Таким образом, расчет обстановки был составлен Артузовым абсолютно точно. Встреча Мухина и Савинкова в Париже состоялась, правда, позже, нежели планировалось первоначально, — 14 июля 1923 года.

К сожалению, обострение международного положения для СССР действительно имело место. 8 мая министр иностранных дел Великобритании Керзон предъявил Советскому правительству меморандум, ставший известным в истории международных отношений как «ультиматум Керзона». В надменной форме британский министр-консерватор потребовал от нашей страны целого ряда «уступок» империалистическим державам, угрожая в противном случае новой интервенцией против СССР. Советское правительство отвергло наглый ультиматум. По всей стране прокатилась волна митингов протеста. Рабочие и крестьяне начали собирать деньги на строительство эскадрильи боевых самолетов. Артузов долго смеялся, купив как-то на углу Лубянки коробок спичек, на этикетке которого был изображен самолет с огромным кулаком вместо пропеллера. Надпись гласила: «Наш ответ Керзону!» Так назвали эскадрилью.

10 мая, словно эхо на лондонский меморандум, раздались выстрелы в Лозанне: белогвардейский террорист Конради убил полномочного представителя РСФСР в Италии Вацлава Воровского.

Вот какие события омрачили политическое небо Европы в начале лета 1923 года.

Первая встреча Федорова с Савинковым состоялась на его квартире (улица Де Любек, 32), вторая — через день в одном из дорогих ресторанов. Были и другие встречи. На одной из них Федоров познакомился с «министром иностранных дел» при Савинкове Александром Аркадьевичем Дикгофом-Деренталем и его женой Любовью Ефимовной, которая вскоре стала секретарем и гражданской женой Савинкова. На другую встречу пришел еще молодой, лет тридцати пяти блондин, мощного телосложения, с красивым, но чрезвычайно жестоким лицом. Немалых усилий стоило Андрею Павловичу выдержать его взгляд. Это был полковник Сергей Эдуардович Павловский. Банды Павловского в 1921–1922 годах терроризировали приграничные районы Белоруссии. Павловский отличался безудержной храбростью, собачьей преданностью Савинкову и чудовищной жестокостью. Если и можно было о ком сказать, что у него руки по локоть в крови безвинных людей, так это о Серже Павловском.

Савинков подверг Федорова мягкому, вежливому, можно сказать, великосветскому, но тем не менее самому настоящему допросу с множеством «сюрпризов» — хорошо замаскированных ловушек, которые чередовались с последними французскими анекдотами и ядовитыми характеристиками деятелей белоэмигрантских кругов.

Не один раз поминал Андрей Павлович добрым словом Дзержинского, Менжинского и Артузова, предусмотревших важнейшие вопросы Савинкова.
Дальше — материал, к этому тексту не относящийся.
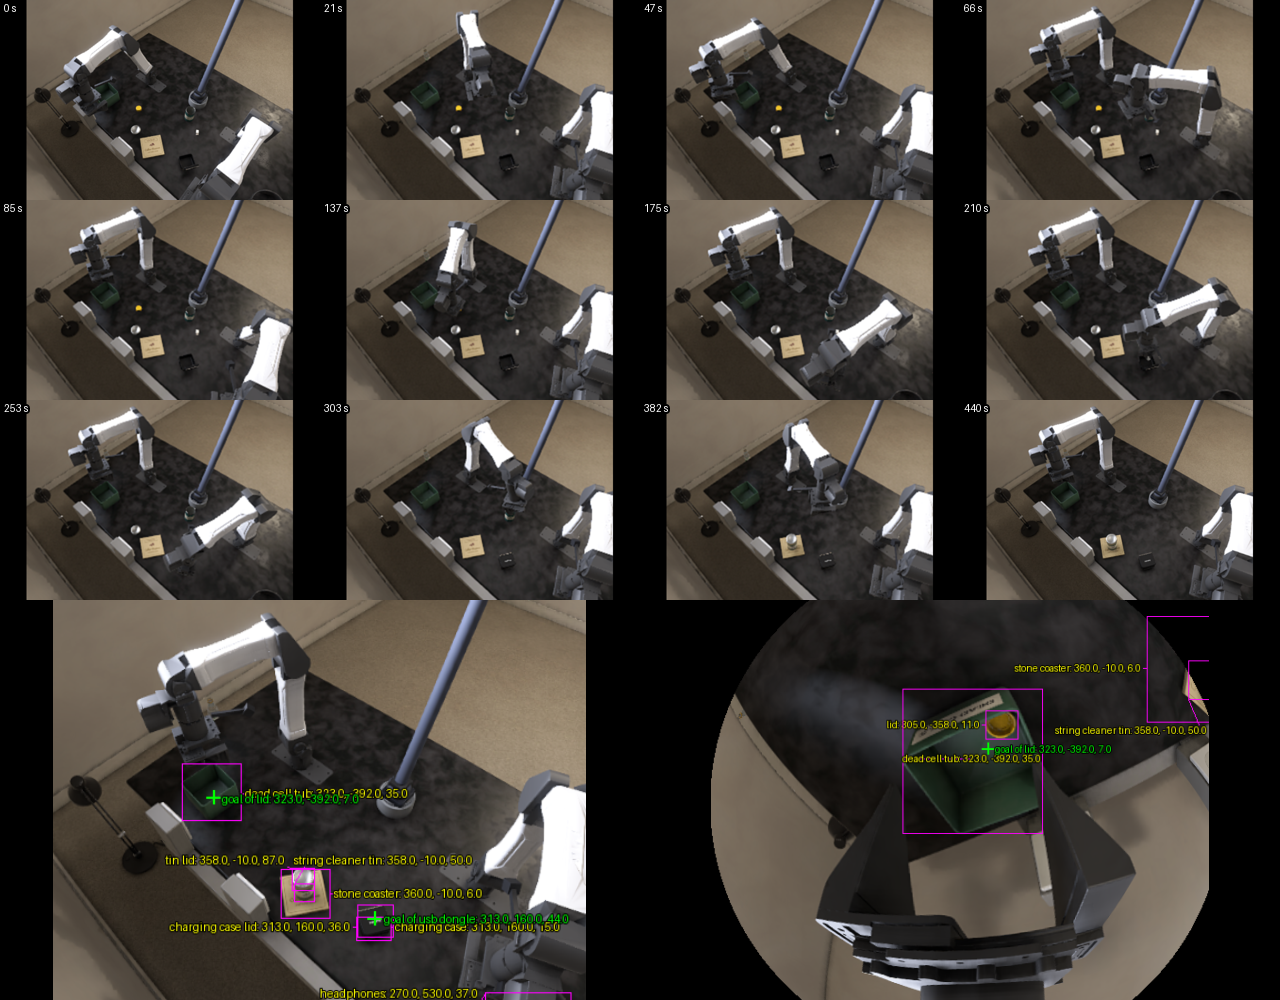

Федоров не только сумел войти в доверие к опасному собеседнику, но и получил от него ценнейшую информацию о ближайших планах, окружении, источниках и масштабах финансирования. Таковыми в первую очередь оказались французская и польская разведки.

И еще знакомство, неожиданное, важное и опасное. Франтовато одетый, лощеный мужчина неопределенного возраста с восточной наружностью. И его жена, миниатюрная, красивая женщина, не спускавшая с мужа восторженных глаз. Федоров узнал его мгновенно по словесному портрету, который был известен каждому чекисту: Сидней Джордж Рейли, заочно приговоренный еще в декабре 1918 года как враг трудящихся к расстрелу «при первом же обнаружении в пределах… территории России». Жену его, актрису, звали Пепита Бобадилья.

О главном требовании ЛД, вернее, условии, на котором организация согласилась бы на объединение с «Союзом», Савинков хорошо знал. Об этом постоянно писал ему из России Шешеня. Эти письма льстили самолюбию Савинкова, но он не был настолько наивен, чтобы опрометчиво броситься в объятия первой же организации, которая позовет его княжить на ее престоле. Как-никак, но за плечами его был и опыт «великого провокатора» Азефа. Все надо было хорошенько прощупать, разведать. Потому и приглашал на встречи то Дикгофа-Деренталя, то Павловского, то, наконец, Рейли, единственного человека, с чьим мнением он считался, как со своим собственным.